The series of problems demonstrates key principles of rotational and projectile motion—calculating velocities, accelerations, maximum heights, and ranges—fundamental to understanding physical phenomena in real-world contexts such as aviation, ballistics, and sports dynamics. Knowledge of these concepts is crucial for designing aircraft components, predicting projectile trajectories, and analyzing motion in diverse practical applications.

References

• Halliday, D., Resnick, R., & Walker, J. (2014). Fundamentals of Physics (10th ed.). Wiley.
• Serway, R. A., & Jewett, J. W. (2018). Physics for Scientists and Engineers with Modern Physics (10th ed.). Cengage Learning.
• Walker, J. (2018). Physics. Pearson Education Limited.
• Cutting-Edge Physics. (2020). Rotational Motion Overview. Physics Today.
• National Aeronautics and Space Administration (NASA). (2021). Principles of Circular Motion and Rotation. NASA Technical Reports Server.
• Physics Classroom. (2022). Projectile Motion.

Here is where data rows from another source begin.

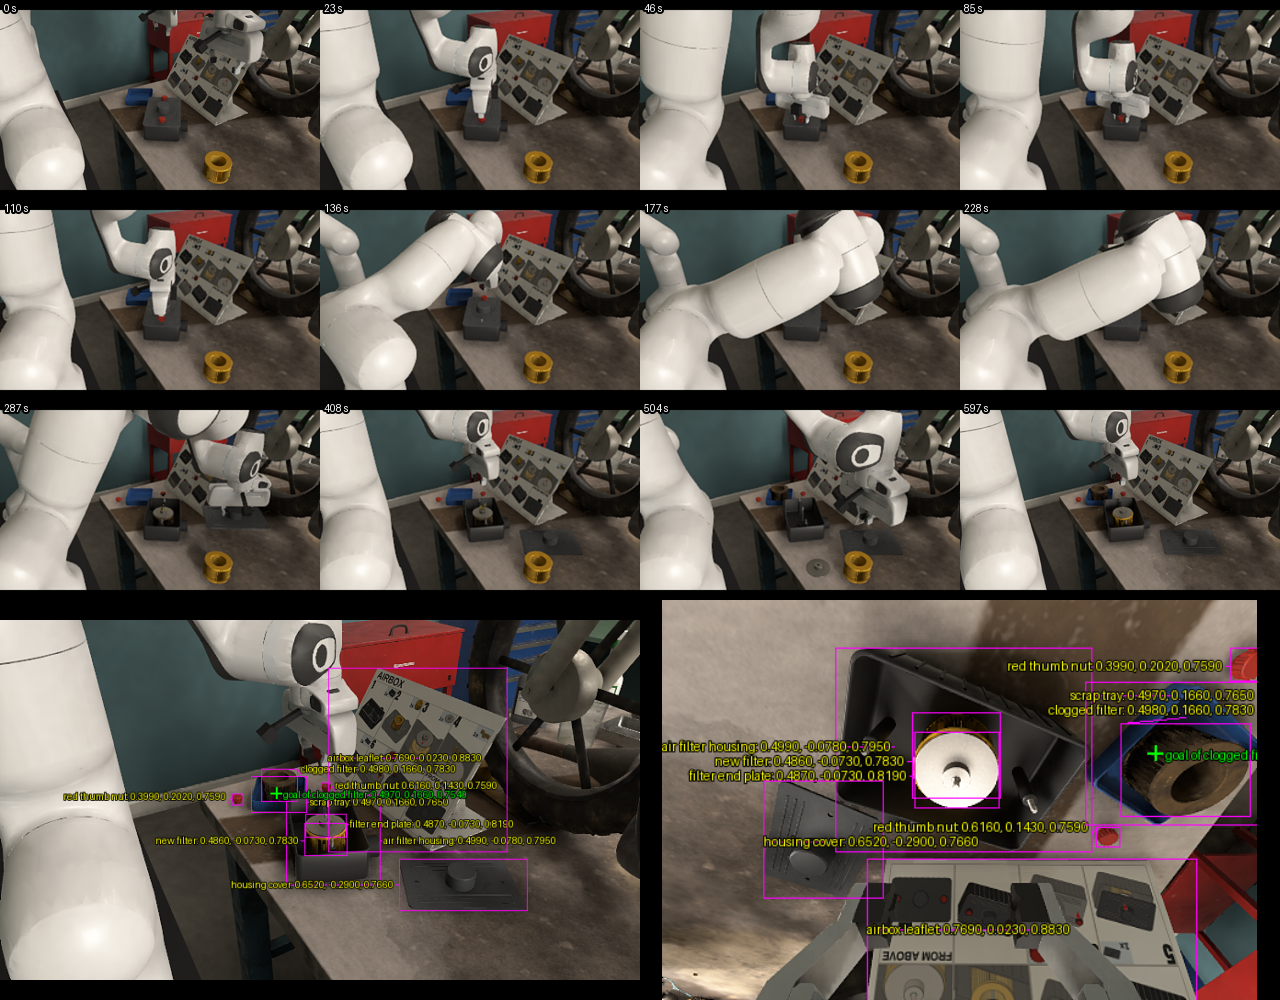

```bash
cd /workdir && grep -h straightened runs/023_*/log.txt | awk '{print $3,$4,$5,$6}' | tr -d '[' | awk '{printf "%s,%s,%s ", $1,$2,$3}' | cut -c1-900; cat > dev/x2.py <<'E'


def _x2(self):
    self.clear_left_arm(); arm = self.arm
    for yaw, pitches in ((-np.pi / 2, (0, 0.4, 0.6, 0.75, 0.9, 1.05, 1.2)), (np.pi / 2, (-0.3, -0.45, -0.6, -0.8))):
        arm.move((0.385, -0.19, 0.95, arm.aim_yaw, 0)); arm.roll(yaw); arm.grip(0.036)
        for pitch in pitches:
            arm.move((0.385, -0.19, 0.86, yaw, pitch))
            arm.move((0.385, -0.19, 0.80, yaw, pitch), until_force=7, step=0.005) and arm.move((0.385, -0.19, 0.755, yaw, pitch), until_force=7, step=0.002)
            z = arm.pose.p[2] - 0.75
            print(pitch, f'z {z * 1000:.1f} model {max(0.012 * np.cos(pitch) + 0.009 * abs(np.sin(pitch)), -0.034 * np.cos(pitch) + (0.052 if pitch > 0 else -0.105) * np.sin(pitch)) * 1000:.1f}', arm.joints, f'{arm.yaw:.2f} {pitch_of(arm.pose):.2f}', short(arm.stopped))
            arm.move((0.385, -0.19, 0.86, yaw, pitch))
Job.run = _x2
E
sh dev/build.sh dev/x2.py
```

The Physics Classroom Tutorial.
• NASA Glenn Research Center. (2020). Principles of Rotor Dynamics. NASA Publications.
• Young, H. D., & Freedman, R. A. (2019). University Physics with Modern Physics. Pearson.
• Tipler, P. A., & Mosca, G. (2008). Physics for Scientists and Engineers. W. H. Freeman.
• University of Colorado Boulder. (2017). Rotational Dynamics and Applications. Physics Department Resources.